Absolutely. And honestly, Moira felt like that, when she first hears about the mission and she says, "Yes, it's me. I'm going to take it." So, the conversation is done. The leader of Mayday is onboard. And then this girl done gone behind my back! [Laughs] I felt like a lot of these lines, in this episode in particular, were things that Moira has waiting to say — living June's life really. I mean, taking care of Nichole, living with her husband, all of these things. Trying to fight from Gilead is also very frustrating for her. That's not how she likes to fight. It's something that we have come to know and love about Moira from Season 1: She's finally getting this opportunity to fulfill that dream. So, yeah, it's very, very, very frustrating for June to step in and do the June thing. [Laughs]

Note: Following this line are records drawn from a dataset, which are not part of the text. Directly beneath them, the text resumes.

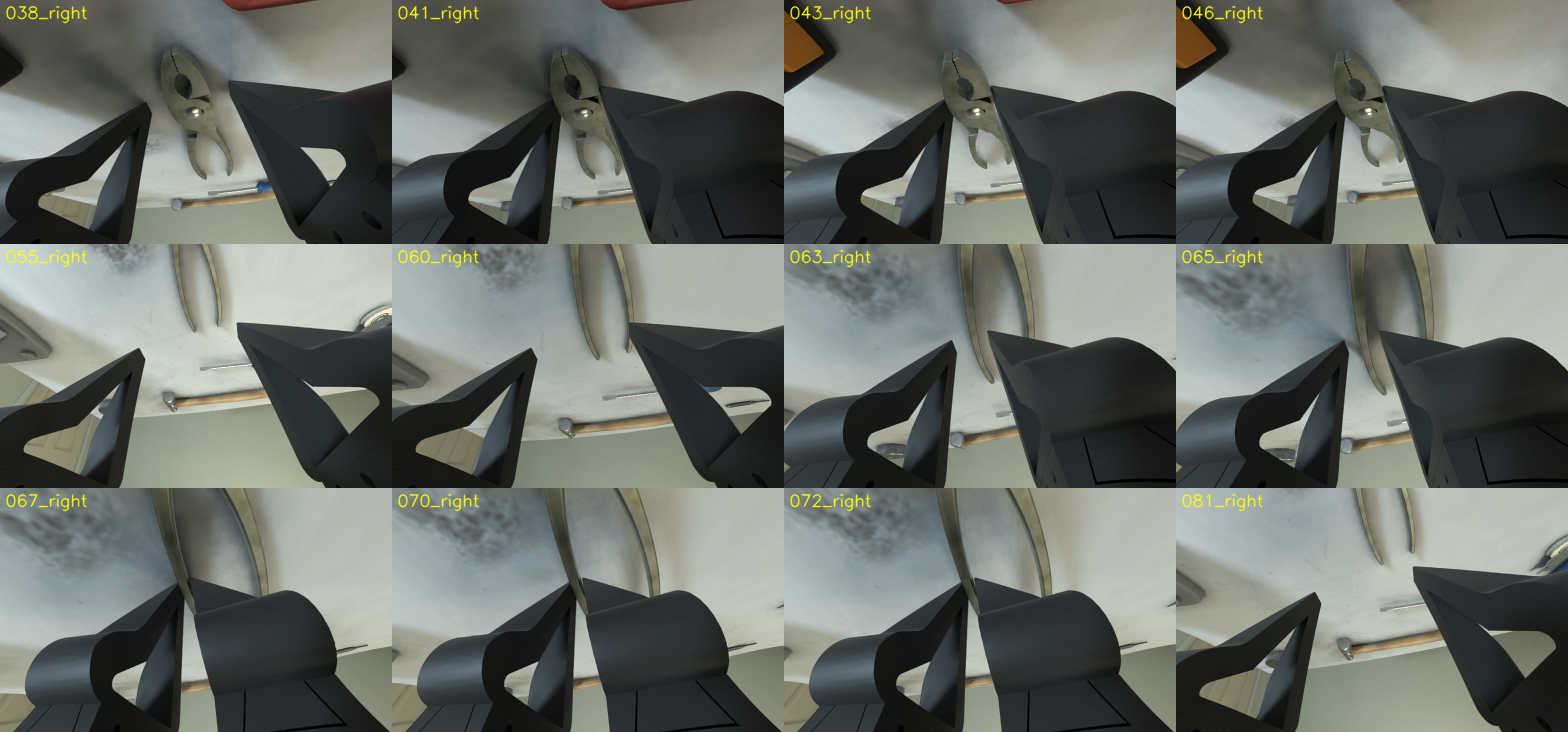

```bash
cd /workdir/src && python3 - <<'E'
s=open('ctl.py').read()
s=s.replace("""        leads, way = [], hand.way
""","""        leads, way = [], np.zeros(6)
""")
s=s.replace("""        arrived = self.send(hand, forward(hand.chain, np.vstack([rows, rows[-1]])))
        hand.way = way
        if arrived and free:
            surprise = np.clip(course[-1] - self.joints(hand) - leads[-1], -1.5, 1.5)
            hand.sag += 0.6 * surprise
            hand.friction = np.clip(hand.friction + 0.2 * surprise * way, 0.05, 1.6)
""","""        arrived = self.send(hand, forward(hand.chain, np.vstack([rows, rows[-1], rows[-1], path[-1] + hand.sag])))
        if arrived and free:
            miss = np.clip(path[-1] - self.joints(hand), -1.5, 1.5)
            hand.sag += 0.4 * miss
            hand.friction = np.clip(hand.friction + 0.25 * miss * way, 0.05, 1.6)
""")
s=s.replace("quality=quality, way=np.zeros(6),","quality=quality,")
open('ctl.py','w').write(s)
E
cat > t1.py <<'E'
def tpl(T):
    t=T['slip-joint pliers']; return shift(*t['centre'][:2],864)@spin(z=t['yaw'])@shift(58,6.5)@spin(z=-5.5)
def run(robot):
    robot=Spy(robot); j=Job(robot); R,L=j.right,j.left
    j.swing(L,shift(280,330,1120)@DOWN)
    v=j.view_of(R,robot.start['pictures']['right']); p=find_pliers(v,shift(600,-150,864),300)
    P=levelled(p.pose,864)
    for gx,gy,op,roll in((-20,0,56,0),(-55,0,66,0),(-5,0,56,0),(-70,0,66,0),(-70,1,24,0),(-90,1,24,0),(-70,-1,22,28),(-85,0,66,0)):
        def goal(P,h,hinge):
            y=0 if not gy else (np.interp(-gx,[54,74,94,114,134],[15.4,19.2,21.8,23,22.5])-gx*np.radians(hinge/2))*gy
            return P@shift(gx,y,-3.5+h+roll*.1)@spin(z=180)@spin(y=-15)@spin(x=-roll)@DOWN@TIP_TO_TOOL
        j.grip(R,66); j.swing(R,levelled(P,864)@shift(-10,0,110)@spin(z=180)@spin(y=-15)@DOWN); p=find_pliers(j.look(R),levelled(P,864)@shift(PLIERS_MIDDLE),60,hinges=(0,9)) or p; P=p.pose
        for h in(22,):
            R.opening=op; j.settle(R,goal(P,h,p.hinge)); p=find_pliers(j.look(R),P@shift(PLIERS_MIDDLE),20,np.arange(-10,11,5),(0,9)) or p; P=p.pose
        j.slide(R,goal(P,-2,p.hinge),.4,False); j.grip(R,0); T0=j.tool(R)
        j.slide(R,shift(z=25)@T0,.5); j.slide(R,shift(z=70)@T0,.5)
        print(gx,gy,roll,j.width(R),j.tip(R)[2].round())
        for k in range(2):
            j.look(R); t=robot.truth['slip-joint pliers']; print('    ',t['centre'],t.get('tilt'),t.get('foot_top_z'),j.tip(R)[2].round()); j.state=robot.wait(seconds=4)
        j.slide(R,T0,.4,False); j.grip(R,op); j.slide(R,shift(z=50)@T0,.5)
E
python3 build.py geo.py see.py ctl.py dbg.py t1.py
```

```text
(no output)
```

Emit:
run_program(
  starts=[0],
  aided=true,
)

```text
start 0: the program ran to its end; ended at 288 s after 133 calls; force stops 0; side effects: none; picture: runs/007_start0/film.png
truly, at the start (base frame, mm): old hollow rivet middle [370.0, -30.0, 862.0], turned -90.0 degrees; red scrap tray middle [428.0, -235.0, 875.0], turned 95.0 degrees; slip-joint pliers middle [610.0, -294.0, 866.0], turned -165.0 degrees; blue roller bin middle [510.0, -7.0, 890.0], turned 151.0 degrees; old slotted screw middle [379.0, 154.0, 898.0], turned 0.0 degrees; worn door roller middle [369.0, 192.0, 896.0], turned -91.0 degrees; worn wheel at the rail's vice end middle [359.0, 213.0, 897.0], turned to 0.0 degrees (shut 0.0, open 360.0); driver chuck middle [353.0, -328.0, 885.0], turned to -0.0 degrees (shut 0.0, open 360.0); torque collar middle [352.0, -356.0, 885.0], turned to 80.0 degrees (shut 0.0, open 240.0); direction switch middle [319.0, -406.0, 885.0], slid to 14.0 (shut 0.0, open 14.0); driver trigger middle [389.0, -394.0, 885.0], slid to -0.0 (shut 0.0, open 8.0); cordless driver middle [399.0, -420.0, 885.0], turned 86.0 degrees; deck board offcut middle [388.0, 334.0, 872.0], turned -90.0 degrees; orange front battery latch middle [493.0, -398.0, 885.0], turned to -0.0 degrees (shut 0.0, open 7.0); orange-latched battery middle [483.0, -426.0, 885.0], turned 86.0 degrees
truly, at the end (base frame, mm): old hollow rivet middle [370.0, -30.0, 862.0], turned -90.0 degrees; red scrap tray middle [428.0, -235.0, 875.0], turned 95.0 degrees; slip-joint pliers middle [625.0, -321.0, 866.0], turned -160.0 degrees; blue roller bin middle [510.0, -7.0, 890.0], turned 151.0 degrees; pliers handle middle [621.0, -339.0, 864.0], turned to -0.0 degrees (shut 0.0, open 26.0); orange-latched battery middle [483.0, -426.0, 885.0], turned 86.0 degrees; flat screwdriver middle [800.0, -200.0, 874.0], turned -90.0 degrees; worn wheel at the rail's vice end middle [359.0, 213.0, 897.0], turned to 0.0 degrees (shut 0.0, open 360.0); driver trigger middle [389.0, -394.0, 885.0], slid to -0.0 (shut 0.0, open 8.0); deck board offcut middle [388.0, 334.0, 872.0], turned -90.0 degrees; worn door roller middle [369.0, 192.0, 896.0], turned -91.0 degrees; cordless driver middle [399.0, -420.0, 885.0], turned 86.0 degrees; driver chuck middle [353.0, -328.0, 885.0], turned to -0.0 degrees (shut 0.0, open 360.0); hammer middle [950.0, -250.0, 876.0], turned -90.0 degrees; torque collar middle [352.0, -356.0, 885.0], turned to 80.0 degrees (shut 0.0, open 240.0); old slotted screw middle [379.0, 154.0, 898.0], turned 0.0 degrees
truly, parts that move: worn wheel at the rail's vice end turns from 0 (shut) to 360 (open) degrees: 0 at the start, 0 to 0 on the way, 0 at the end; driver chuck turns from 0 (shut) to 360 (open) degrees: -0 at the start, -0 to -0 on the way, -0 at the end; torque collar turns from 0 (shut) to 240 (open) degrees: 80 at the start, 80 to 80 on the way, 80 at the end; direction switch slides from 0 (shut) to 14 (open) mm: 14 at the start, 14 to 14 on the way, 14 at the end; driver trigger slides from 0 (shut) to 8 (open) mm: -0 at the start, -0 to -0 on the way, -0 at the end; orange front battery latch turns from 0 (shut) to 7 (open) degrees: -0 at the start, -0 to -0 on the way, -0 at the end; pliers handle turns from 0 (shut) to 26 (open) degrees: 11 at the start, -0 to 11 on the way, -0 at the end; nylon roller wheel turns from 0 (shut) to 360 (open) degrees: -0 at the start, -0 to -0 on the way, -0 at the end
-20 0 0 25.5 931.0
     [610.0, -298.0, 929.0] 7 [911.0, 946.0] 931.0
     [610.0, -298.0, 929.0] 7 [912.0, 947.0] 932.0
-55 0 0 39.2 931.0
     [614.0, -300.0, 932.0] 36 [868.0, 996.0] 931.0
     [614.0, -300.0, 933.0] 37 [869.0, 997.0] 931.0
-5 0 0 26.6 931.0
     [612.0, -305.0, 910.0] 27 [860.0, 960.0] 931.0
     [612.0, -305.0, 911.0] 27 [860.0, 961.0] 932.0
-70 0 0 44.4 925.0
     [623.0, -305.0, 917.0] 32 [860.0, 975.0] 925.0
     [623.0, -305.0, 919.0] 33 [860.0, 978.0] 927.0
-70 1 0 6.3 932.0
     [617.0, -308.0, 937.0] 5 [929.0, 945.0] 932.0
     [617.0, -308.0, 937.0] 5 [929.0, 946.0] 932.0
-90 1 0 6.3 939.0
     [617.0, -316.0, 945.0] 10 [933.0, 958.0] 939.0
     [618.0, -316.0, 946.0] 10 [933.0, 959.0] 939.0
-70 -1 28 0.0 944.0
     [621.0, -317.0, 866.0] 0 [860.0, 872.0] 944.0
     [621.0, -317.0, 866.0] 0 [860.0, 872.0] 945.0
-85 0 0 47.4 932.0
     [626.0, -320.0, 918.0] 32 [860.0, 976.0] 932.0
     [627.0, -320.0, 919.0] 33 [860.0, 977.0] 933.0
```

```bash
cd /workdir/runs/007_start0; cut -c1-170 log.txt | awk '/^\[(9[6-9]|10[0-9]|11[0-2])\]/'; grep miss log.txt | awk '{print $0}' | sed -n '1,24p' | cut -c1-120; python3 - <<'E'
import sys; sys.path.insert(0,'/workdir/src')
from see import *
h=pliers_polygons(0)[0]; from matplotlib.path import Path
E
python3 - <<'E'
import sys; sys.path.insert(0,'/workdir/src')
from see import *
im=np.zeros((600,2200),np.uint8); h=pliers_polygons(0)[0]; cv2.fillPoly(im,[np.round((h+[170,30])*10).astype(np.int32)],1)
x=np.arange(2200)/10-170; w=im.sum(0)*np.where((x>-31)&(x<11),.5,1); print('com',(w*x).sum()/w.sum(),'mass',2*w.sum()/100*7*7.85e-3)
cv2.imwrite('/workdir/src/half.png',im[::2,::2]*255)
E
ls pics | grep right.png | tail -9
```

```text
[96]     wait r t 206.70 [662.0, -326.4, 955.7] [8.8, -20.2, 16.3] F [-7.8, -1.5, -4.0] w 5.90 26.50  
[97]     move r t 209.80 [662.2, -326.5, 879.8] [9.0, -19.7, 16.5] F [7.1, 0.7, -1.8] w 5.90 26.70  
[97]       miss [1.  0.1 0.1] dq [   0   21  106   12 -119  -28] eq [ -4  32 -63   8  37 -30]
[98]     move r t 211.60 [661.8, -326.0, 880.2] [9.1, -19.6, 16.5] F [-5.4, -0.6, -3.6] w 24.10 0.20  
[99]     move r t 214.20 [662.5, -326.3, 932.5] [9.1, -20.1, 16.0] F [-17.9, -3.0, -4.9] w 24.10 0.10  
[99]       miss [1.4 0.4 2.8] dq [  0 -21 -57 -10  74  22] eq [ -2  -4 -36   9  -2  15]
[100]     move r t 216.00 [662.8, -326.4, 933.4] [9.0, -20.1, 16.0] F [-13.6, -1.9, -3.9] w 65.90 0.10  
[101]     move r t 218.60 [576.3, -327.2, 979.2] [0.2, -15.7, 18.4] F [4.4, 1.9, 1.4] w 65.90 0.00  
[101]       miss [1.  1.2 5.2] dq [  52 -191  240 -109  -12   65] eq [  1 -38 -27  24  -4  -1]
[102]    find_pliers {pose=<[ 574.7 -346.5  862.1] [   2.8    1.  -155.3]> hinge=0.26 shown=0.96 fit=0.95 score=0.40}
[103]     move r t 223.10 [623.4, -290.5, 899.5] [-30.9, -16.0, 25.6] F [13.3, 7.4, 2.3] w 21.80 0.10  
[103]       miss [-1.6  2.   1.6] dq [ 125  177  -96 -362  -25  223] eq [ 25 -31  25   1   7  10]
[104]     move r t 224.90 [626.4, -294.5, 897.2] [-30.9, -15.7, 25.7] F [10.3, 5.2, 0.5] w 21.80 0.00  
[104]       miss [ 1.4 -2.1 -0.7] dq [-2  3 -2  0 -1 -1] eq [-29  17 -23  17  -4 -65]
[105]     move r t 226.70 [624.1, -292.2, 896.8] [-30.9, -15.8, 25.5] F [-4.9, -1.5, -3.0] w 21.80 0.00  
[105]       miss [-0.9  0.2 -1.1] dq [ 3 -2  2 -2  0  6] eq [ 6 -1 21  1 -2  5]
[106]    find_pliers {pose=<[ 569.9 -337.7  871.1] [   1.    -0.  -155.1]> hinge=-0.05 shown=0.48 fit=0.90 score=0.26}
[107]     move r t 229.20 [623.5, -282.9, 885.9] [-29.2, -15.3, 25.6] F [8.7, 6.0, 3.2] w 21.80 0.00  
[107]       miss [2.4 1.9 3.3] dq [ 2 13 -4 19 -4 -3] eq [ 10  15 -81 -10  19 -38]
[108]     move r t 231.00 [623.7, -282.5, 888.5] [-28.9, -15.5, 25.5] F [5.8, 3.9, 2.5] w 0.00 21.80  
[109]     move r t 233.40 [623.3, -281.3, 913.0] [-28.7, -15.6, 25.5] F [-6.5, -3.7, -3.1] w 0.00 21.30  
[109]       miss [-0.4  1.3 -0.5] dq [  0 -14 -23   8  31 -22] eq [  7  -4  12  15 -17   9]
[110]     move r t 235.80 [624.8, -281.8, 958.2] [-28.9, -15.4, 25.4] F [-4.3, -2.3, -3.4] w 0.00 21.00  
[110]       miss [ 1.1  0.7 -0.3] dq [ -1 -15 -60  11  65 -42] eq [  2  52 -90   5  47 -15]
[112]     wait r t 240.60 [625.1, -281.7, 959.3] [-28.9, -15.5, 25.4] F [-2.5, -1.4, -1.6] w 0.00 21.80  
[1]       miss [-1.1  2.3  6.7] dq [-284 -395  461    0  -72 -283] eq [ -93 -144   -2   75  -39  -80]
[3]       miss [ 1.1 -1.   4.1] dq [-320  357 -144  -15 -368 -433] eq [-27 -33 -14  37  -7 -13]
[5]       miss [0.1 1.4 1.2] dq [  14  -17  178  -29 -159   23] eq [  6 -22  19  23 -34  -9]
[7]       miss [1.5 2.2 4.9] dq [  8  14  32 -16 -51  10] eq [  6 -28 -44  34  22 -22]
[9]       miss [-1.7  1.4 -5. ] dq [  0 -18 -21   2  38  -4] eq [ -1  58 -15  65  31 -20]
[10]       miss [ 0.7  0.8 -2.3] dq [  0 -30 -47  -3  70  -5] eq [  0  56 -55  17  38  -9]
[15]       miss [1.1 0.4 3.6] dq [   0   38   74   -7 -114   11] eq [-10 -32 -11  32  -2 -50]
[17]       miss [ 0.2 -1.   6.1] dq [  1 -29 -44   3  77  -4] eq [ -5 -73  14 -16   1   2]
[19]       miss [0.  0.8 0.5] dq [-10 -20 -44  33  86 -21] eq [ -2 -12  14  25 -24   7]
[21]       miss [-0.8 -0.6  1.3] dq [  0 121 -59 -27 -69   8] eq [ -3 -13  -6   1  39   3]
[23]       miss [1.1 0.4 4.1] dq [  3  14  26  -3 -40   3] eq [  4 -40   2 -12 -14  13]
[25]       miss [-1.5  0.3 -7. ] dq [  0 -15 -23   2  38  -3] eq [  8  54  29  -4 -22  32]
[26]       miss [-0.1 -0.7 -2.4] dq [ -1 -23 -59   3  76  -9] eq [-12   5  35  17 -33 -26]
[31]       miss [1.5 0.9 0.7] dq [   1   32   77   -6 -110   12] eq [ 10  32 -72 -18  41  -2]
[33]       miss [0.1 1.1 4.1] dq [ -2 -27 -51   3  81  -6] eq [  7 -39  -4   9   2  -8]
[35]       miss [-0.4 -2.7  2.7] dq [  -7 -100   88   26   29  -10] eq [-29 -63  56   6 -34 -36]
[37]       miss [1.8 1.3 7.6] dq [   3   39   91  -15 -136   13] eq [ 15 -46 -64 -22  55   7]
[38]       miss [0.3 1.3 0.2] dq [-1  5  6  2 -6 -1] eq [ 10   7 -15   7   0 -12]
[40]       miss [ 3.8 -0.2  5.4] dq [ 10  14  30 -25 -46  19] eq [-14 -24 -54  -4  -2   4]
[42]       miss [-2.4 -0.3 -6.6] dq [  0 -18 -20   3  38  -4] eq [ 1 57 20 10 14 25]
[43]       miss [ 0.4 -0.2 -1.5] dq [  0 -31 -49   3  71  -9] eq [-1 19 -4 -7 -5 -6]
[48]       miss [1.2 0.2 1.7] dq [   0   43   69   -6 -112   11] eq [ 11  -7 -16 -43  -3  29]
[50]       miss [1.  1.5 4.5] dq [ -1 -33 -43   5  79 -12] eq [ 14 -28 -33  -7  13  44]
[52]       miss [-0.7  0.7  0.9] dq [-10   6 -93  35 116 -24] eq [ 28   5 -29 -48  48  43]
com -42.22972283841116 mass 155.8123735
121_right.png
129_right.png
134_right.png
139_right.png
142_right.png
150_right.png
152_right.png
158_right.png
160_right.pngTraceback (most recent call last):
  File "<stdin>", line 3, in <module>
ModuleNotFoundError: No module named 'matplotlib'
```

TVLINE | When Tuello told her Mayday was planning something, do you think there was any little piece of her that was like, "You know what? I don't need to go do this"?
Absolutely not. I really don't. I think that Moira has been dealing with this straightjacket that she's been wearing called Canada and trying to figure out how she can get back to what she knows how to do, which is fight... It's like the train that she's been waiting to get on has finally arrived. So, there's not a moment of hesitation.

TVLINE | This is not a question, this is just me fangirling: The moment that you and Max Minghella share in Episode 3, when Nick and Moira acknowledge each other, was perfect. Was that in the script?
[Laughs] David Lester directed that episode, and he has been on the show with us since Season 1. This is the first episode he directed. He's really seen, from the very beginning, my character grow. So it was written, but I remember when I said it, he was like, "That's exactly how I thought she would say it." I mean, I've been wanting to have a scene with Max forever. And to have only one line with him? [Laughs] That was good.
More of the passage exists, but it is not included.